Arctic Voices revises dominant Polar history by foregrounding the stories of those who were on the receiving end of European and American imperialism. We bring together and analyse instances of Indigenous agency, self-representation, and animal presence contained in visual and textual sources from the long 19th century.
Image showing a reproduction of Sakæus’s First Communication, illustration in John Ross’s expedition narrative A Voyage of Discovery, 1819.
Indigenous agency
Objectives: examine Western representations of Arctic Indigenous individuals that emerge from meetings in the contact zone. The focus is: 1. situating primary research material in relation to dominant discourses on indigeneity in the period of production; 2. uncovering instances of transculturalism and Indigenous agency; 3. understanding the character of these instances and the role Indigenous epistemologies and ways of relating may have played in the exchange; 4. the influence Indigenous thought and perspectives may have had on Western authors and artists. Primary research material includes European and American journals, travelogues and expedition narratives from the Arctic region, images of Greenlandic, Inuit and Sámi individuals and culture.
Self representation
Objectives: examine Arctic Indigenous visual and textual productions created in a context of contact with Western society. The focus is to understand: 1. the transcultural mechanism of colonialism and the contact zone and the ways in which Arctic Indigenous artists and authors were influenced by European systems of thought and aesthetic expression; 2. how Indigenous artists and authors resisted, or complied with, colonial culture and thought, the presence and significance of Arctic Indigenous epistemologies and ontologies in Indigenous transcultural productions; 3. visual and literary strategies for cultural survival.

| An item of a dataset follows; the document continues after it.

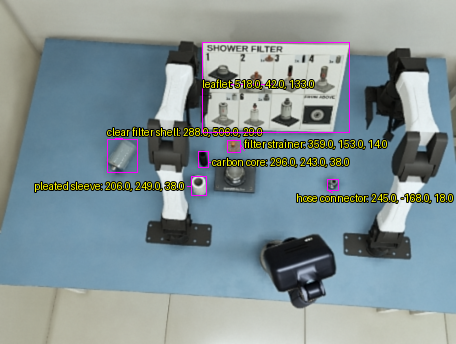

Primary research material includes the unpublished diary of Iñupiat Ada Blackjack, works by Sámi artist Johan Turi, images by Inuit and Greenlandic draughtsmen, artists and photographers.
Animal presence
Objectives: examine Western and Indigenous productions concerned with Arctic animal representations. The focus will be on: 1. animal biography in the case of contact with and exploitation by European and American ventures; 2. defining dominant (Western) discourses on Arctic animals and nature in the long nineteenth century and how these discourses change throughout the period; 3. identifying ruptures in dominant discourses on Arctic animals and nature and investigating instances of animal agency in Western and Indigenous sources; 4. exploring the potential of Donna Haraway’s concept of becoming with in Indigenous and Western sources. Primary research material: Expedition accounts on the Arctic by select explorers and whaling captains. European and Arctic Indigenous imagery representing human-animal relationships.